4. Stabilität: Metallgasfedern gewährleisten eine gleichbleibende Leistung unter verschiedenen Temperatur- und Umgebungsbedingungen. Sie sind weniger anfällig für Temperatur- und Feuchtigkeitsschwankungen und ermöglichen so eine konstante Kraftabgabe in unterschiedlichen Arbeitsumgebungen.
5. Einstellbarkeit: Metallgasfedern lassen sich durch Anpassung des Gasdrucks oder der Konstruktionsparameter an die Bedürfnisse verschiedener Anwendungen anpassen. Diese Einstellbarkeit ermöglicht ihren breiten Einsatz in unterschiedlichen Geräten und mechanischen Systemen.

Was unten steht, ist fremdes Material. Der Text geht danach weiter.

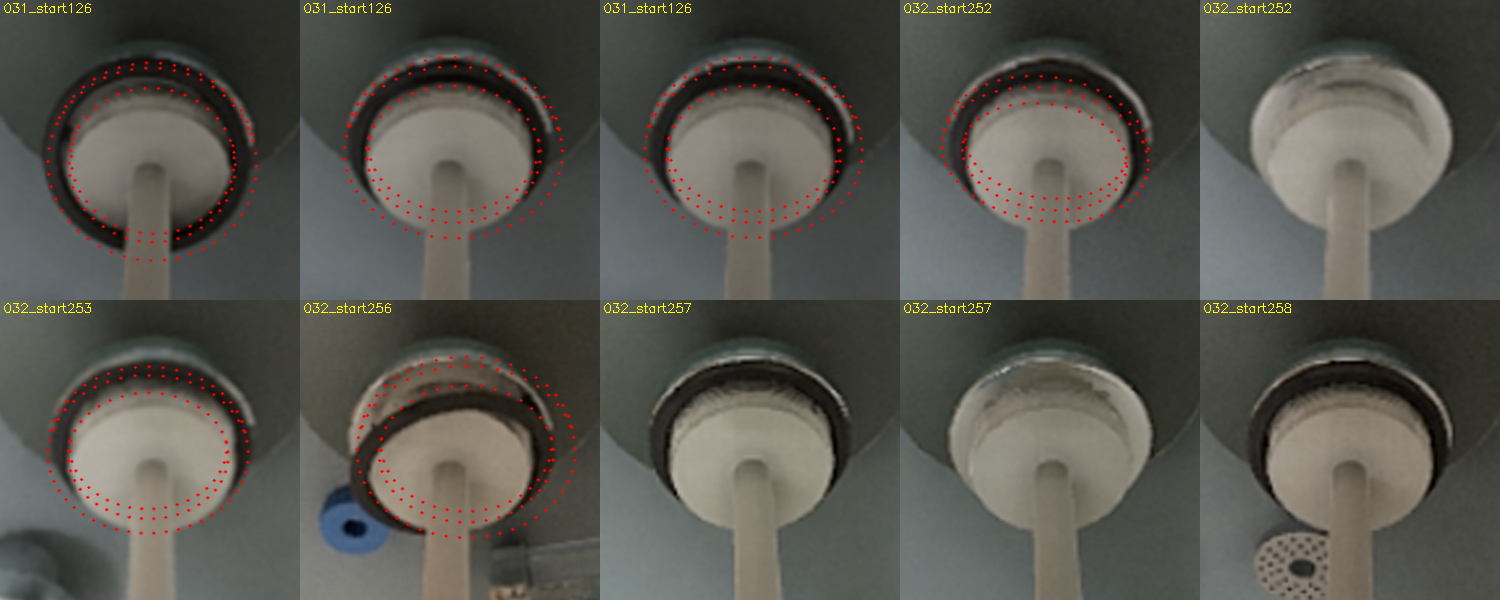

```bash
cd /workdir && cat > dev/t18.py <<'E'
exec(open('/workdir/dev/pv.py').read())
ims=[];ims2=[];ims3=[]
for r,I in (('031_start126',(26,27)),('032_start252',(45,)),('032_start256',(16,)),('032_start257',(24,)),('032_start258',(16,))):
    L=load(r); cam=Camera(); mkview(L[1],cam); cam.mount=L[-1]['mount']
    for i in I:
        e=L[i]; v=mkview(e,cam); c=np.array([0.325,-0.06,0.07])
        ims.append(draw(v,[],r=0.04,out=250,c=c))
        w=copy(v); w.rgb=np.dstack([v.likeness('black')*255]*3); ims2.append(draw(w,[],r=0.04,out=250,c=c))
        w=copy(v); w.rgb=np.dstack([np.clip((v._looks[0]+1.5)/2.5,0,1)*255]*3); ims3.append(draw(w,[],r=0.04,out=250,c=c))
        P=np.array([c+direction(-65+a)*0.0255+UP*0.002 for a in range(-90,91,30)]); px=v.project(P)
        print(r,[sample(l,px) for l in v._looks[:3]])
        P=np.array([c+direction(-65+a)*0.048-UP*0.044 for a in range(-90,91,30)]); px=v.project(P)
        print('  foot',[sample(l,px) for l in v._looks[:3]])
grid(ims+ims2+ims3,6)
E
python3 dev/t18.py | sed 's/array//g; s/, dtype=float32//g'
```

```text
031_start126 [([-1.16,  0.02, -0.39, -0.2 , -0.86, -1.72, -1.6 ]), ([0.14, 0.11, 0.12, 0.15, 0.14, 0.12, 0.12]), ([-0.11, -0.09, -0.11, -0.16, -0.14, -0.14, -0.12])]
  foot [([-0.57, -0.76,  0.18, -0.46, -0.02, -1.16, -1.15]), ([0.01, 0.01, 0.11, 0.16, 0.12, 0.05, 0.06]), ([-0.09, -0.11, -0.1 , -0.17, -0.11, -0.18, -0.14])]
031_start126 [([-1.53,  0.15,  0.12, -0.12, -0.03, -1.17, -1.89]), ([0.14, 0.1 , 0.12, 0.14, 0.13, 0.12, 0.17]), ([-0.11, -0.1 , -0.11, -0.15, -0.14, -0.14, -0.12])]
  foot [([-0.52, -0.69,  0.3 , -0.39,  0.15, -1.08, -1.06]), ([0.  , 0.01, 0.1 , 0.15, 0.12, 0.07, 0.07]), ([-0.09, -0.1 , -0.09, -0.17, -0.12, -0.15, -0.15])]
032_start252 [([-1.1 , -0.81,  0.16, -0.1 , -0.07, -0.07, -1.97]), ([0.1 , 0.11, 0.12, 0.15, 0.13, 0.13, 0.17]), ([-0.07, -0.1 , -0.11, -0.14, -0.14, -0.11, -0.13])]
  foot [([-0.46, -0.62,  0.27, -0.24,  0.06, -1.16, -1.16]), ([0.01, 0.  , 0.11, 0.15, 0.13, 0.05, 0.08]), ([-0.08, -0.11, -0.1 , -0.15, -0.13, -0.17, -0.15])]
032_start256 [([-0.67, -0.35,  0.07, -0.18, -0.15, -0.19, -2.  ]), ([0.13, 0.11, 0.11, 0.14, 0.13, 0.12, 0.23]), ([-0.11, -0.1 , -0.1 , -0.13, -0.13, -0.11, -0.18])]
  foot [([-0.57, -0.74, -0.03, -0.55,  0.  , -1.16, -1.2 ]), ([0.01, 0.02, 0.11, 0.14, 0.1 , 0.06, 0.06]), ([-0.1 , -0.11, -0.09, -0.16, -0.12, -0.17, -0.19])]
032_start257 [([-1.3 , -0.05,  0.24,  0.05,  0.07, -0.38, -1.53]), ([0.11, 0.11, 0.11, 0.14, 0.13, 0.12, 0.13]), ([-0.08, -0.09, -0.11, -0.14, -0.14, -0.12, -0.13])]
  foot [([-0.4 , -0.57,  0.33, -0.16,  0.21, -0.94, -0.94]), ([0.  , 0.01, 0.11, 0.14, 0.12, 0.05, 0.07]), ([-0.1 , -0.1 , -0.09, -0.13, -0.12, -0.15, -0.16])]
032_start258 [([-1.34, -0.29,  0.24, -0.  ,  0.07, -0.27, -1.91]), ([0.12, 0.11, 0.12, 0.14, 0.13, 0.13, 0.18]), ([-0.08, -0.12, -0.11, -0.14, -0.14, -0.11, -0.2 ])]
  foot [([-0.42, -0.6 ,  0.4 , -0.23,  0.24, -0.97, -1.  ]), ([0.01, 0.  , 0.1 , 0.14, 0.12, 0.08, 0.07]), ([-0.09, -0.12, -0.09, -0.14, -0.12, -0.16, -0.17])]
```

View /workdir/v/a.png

Zwischen Metallgasfedern und Druckgasfedern bestehen einige Unterschiede, die sich hauptsächlich in folgenden Aspekten äußern:
1. Material: Metallische Gasfedern bestehen aus Metall, üblicherweise aus hochfestem legiertem Stahl oder Edelstahl.DruckgasfedernÜblicherweise werden elastische Materialien wie Gummi oder Kunststoff verwendet.

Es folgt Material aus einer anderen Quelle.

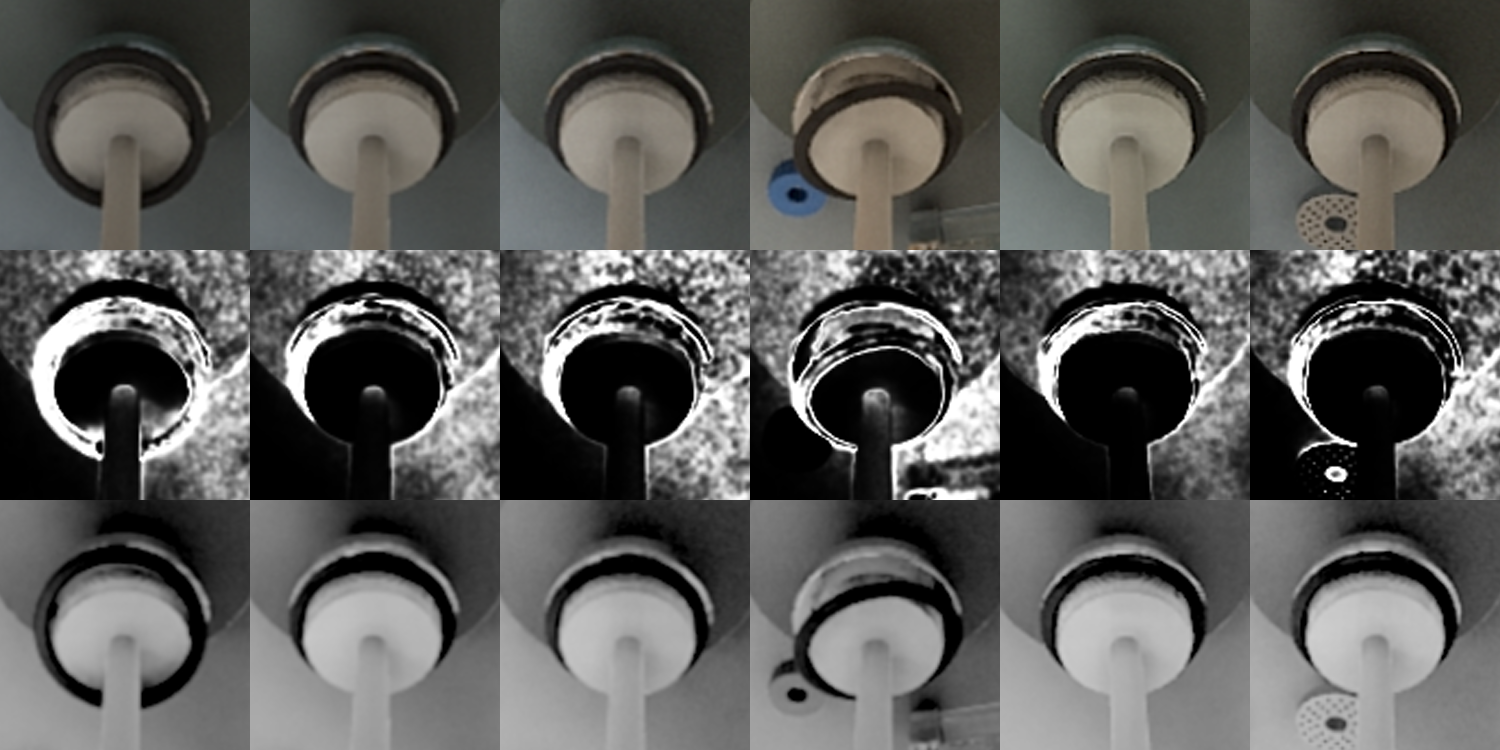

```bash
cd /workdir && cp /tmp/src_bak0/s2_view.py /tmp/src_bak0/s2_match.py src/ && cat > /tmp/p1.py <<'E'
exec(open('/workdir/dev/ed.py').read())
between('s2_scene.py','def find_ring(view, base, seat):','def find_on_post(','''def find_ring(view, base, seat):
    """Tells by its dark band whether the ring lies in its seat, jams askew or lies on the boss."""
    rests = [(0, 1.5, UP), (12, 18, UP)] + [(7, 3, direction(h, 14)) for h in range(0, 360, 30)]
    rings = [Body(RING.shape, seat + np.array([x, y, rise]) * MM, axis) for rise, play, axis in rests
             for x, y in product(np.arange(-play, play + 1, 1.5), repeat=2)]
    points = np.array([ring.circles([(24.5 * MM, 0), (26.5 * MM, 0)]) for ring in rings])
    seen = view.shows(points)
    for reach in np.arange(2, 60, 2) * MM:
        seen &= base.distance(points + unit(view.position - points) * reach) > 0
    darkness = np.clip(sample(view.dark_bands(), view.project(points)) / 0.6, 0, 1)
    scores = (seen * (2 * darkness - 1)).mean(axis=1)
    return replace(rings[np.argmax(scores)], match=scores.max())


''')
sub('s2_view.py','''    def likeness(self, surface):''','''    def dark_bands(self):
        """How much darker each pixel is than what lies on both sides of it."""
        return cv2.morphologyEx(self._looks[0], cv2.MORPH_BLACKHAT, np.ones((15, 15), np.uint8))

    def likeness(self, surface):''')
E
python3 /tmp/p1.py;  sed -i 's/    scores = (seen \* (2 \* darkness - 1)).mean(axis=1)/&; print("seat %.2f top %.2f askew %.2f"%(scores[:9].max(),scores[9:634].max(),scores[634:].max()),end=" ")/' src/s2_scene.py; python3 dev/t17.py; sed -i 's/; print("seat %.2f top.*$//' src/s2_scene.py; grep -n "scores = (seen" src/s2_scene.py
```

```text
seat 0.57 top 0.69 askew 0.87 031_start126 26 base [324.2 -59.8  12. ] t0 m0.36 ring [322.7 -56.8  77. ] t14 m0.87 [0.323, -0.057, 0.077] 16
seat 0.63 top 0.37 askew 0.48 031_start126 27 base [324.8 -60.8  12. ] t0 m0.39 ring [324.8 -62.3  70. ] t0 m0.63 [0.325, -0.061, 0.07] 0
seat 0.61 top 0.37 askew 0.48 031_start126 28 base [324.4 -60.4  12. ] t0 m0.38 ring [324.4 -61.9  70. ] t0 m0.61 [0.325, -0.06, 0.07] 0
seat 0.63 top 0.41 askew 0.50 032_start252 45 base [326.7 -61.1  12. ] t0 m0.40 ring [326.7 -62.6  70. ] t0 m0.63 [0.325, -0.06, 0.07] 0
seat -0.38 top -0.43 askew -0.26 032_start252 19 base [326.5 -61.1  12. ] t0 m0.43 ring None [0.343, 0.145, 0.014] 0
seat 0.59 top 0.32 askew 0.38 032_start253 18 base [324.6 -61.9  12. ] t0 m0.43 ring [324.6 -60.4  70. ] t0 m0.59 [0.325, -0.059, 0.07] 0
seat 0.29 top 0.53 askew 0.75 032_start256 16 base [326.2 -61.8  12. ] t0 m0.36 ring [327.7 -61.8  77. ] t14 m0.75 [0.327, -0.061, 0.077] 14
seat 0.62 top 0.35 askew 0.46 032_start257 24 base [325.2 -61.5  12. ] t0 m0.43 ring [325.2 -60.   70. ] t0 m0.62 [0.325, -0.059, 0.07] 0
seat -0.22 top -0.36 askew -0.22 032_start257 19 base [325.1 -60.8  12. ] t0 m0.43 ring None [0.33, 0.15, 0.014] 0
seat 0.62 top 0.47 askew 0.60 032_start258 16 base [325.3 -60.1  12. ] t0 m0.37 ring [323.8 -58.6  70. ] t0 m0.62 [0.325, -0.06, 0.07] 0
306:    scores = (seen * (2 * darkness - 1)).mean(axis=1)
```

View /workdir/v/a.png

2. Belastbarkeit: Metallgasfedern weisen aufgrund der Verwendung von Metall eine höhere Belastbarkeit auf. Sie können höhere Drücke und Gewichte aufnehmen und eignen sich daher für Anwendungen, die schwere Lasten tragen oder einen starken Druck erfordern.
3. Lebensdauer und Haltbarkeit: Metallgasfedern zeichnen sich im Allgemeinen durch eine längere Lebensdauer und höhere Haltbarkeit aus. Metallische Werkstoffe bieten eine hohe Ermüdungs- und Korrosionsbeständigkeit und können über lange Zeiträume ohne Ermüdung oder Beschädigung eingesetzt werden.

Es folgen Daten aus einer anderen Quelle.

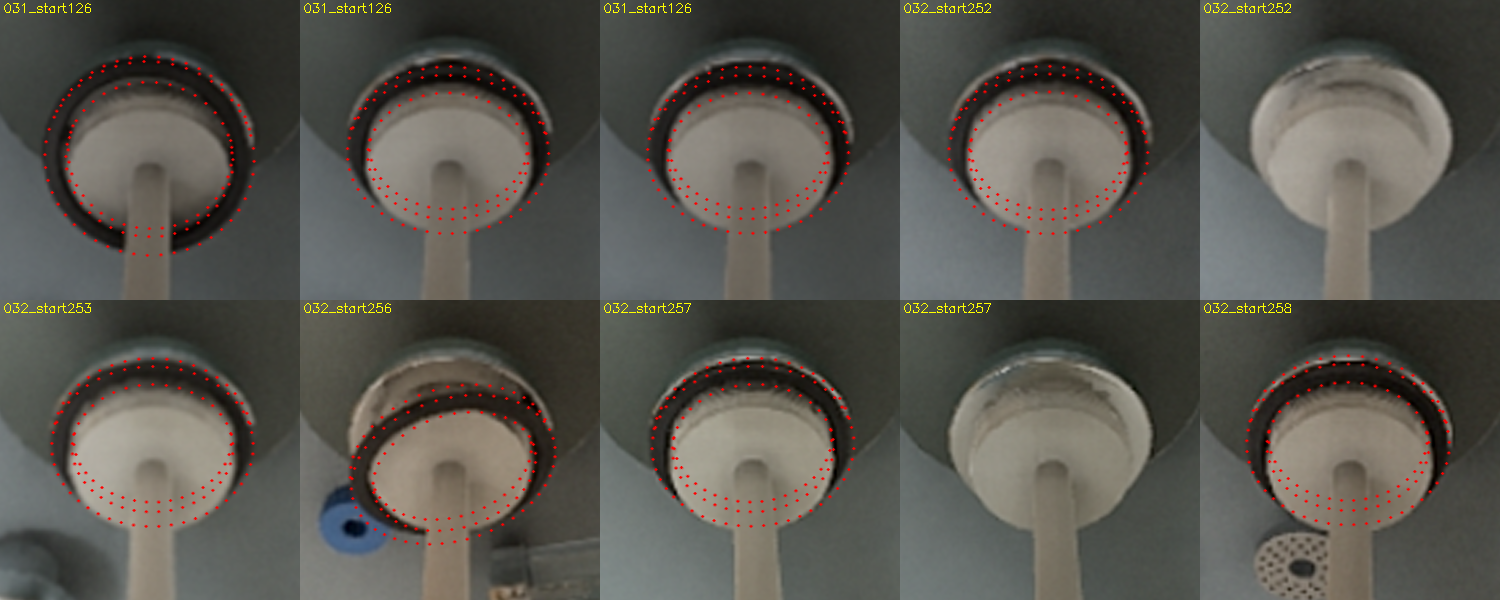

4. Präzise Steuerung: Die Metallgasfeder ermöglicht eine präzise Steuerung von Kraft und Hub durch Anpassung des Gasdrucks oder der Konstruktionsparameter. Die Kraft und der Hub herkömmlicher Gasfedern lassen sich in der Regel nicht so einfach einstellen.
5. Stabilität: Metallgasfedern weisen unter verschiedenen Temperatur- und Umgebungsbedingungen eine hohe Stabilität auf. Herkömmliche Gasfedern reagieren hingegen stark auf Temperatur- und Feuchtigkeitsschwankungen, wodurch ihre Leistungsfähigkeit schwanken kann.
6. Anwendungsbereich: Aufgrund ihrer hohen Belastbarkeit und Langlebigkeit werden Metallgasfedern üblicherweise in Anwendungen eingesetzt, die eine größere Kraftunterstützung erfordern, wie z. B. schwere Maschinen, Automobilchassis usw. Gewöhnliche Gasfedern eignen sich für allgemeine Anwendungen mit leichter Last, wie z. B. Möbel, Bürogeräte usw.
Wenn Sie mehr Informationen darüber erhalten möchten, kontaktieren Sie uns bitte.TYIWir haben bereits kostenlose Muster für Sie vorbereitet, kommen Sie und machen Sie mit!